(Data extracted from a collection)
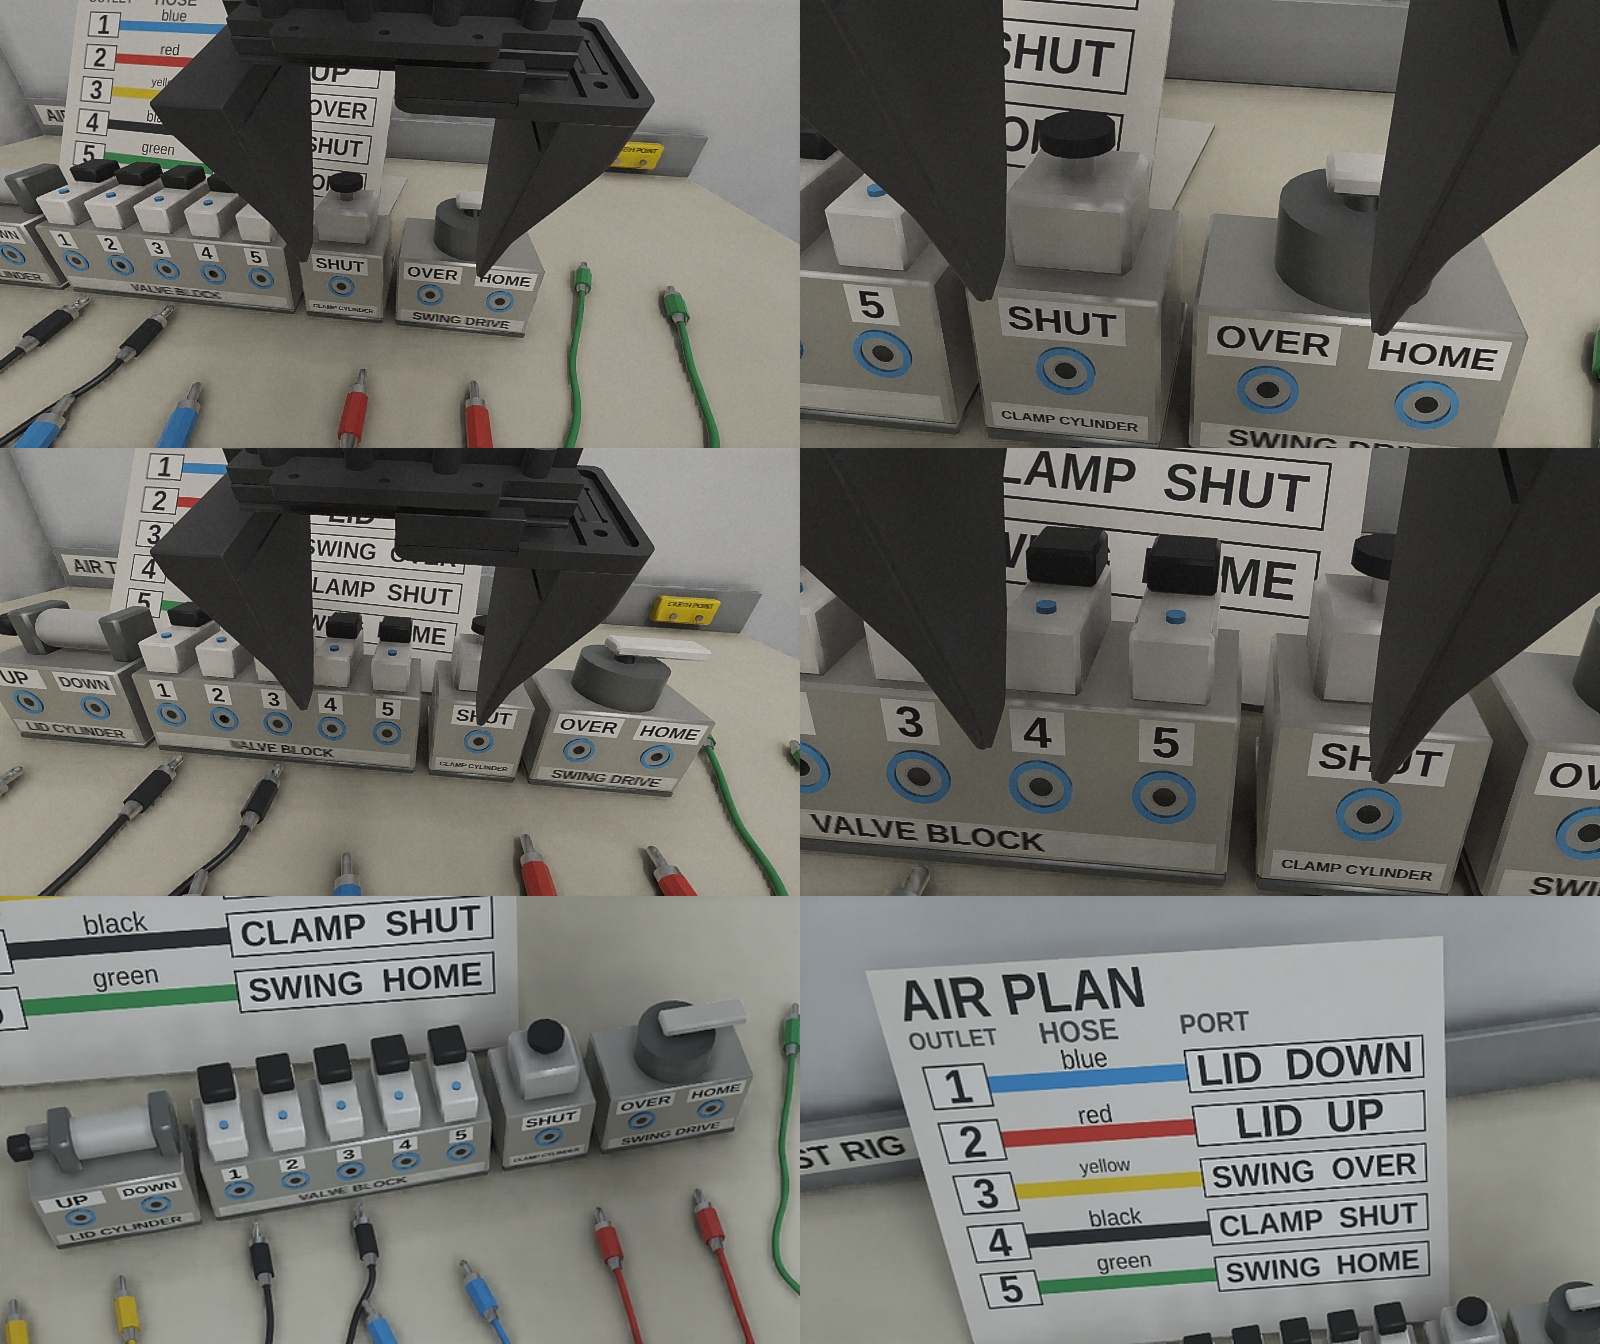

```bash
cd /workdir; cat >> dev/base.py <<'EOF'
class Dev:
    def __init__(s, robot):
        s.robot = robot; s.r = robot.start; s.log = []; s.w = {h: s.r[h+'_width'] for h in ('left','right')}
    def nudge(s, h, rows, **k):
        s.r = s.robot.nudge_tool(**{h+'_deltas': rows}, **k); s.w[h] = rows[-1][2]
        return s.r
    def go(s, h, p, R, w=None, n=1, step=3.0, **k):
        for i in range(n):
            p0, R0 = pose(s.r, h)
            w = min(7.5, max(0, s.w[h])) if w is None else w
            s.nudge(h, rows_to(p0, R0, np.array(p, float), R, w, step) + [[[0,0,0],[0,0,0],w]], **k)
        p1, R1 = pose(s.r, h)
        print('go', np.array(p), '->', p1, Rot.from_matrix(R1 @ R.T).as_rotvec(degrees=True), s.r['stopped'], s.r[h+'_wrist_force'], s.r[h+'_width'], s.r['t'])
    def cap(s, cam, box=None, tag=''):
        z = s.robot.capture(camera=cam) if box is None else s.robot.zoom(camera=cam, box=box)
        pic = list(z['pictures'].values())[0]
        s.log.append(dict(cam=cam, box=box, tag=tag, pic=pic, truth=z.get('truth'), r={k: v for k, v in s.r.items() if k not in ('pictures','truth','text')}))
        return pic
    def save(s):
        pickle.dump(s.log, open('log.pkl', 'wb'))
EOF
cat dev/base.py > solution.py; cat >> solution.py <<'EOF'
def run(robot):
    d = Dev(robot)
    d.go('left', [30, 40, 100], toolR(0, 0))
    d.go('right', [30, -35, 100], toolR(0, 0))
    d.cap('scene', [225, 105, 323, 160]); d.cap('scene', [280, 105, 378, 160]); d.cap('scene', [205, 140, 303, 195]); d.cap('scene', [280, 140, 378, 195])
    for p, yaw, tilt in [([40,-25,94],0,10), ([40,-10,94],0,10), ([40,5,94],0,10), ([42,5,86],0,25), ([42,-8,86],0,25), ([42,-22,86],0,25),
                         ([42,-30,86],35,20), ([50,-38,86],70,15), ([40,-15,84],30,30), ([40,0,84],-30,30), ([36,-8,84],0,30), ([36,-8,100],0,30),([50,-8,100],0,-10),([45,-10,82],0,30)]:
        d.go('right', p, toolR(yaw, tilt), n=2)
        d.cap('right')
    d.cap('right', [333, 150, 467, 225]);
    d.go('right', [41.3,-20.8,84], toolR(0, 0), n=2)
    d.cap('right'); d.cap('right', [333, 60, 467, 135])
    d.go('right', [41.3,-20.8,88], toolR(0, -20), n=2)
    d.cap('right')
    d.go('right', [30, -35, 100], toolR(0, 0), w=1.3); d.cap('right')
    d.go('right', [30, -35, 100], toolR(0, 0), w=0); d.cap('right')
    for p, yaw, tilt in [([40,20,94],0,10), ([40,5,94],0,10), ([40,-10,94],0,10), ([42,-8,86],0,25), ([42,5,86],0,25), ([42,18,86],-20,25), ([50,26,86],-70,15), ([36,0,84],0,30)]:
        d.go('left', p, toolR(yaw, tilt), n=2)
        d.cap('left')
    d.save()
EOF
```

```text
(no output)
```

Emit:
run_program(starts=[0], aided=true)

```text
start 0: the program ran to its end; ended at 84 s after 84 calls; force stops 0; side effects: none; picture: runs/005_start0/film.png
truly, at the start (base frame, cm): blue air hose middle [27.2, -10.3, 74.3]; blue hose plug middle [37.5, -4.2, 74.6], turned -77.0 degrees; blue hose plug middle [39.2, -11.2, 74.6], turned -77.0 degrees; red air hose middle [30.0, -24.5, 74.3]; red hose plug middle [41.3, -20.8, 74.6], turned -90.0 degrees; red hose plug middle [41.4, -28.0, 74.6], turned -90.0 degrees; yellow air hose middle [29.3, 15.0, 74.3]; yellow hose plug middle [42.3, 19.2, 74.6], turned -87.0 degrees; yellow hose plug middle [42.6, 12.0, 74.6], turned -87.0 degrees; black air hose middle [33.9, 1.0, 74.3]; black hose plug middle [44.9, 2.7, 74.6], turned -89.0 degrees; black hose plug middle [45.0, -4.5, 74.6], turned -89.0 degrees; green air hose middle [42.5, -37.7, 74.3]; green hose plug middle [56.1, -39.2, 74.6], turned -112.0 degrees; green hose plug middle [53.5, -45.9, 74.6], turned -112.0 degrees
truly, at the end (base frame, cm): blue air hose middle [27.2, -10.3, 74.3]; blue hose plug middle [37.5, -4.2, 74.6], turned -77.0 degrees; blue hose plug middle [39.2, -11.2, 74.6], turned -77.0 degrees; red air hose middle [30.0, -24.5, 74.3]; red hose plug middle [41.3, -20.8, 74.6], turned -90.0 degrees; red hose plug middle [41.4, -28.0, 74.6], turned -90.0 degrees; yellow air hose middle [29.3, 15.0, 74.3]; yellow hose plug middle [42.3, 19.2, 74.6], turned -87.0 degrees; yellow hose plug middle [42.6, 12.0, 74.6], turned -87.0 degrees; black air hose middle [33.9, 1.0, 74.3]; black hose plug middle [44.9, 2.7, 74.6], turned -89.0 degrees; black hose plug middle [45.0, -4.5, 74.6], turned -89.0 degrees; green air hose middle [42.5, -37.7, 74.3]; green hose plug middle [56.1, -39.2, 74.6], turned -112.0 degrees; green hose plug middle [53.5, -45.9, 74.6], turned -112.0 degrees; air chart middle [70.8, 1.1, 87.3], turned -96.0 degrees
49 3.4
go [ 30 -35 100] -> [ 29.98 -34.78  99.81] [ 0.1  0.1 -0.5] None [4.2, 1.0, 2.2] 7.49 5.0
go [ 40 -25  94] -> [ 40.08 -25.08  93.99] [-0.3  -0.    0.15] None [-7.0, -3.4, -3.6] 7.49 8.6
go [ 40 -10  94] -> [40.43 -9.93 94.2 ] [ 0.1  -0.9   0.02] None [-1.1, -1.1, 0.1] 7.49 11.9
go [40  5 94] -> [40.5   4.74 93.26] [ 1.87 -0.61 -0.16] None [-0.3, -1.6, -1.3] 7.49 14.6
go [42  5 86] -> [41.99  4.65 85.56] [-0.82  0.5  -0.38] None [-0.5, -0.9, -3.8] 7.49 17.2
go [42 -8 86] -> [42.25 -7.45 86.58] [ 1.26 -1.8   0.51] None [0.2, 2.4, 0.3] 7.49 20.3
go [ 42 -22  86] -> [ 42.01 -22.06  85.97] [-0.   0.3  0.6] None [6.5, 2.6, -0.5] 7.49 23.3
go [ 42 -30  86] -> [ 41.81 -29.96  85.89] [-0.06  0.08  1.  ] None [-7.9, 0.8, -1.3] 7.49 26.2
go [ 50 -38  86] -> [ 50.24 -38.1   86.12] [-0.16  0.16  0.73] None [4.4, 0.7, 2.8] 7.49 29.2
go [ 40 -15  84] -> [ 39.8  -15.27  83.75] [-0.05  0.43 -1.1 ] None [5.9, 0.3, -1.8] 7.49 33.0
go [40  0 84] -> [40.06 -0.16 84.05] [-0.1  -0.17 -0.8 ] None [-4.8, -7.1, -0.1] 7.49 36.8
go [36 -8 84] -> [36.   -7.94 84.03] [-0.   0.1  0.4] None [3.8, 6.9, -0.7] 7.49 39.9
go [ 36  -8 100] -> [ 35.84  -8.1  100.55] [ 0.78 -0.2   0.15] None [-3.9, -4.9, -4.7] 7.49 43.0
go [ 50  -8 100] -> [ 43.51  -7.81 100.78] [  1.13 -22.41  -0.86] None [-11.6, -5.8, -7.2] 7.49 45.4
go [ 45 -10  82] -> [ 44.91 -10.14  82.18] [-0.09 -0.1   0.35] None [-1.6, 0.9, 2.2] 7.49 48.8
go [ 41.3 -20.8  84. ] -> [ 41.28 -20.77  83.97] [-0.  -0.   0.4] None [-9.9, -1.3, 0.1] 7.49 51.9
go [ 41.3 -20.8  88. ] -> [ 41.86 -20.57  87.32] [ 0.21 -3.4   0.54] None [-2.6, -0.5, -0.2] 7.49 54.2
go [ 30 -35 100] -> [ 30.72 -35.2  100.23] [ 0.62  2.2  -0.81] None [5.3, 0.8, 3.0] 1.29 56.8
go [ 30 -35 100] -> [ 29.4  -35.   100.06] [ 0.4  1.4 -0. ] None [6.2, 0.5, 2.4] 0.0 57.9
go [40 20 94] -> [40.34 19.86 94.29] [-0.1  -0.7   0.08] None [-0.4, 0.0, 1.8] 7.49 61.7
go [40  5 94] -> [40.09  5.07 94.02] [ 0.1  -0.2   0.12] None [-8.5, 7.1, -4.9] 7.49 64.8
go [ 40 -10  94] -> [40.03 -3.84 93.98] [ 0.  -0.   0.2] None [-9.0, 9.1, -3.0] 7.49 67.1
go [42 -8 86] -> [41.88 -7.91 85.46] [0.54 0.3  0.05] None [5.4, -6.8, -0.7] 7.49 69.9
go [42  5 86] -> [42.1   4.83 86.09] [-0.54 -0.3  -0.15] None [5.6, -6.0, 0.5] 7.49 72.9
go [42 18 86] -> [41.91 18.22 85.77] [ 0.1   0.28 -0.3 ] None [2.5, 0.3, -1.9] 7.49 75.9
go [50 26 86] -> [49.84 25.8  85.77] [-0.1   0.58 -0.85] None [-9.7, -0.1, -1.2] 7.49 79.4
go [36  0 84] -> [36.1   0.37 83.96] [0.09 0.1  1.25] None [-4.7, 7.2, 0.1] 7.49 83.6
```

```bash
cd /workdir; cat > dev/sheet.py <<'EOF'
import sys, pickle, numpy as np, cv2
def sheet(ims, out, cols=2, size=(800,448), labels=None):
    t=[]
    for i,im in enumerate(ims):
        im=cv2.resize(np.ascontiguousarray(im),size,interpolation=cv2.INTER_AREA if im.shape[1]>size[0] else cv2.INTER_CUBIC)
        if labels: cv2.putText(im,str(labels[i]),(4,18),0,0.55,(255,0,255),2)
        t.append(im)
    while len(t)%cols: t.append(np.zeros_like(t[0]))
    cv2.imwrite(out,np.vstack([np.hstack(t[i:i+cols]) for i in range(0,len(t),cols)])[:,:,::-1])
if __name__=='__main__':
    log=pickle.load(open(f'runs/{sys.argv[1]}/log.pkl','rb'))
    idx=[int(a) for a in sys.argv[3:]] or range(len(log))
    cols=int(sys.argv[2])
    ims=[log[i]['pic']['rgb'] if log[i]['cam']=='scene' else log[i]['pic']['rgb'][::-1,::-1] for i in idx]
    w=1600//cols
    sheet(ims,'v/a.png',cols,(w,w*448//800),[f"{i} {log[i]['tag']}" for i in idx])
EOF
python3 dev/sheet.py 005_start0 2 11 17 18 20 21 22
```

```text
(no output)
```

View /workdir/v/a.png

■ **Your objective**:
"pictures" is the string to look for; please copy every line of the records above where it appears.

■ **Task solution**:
        pic = list(z['pictures'].values())[0]
        s.log.append(dict(cam=cam, box=box, tag=tag, pic=pic, truth=z.get('truth'), r={k: v for k, v in s.r.items() if k not in ('pictures','truth','text')}))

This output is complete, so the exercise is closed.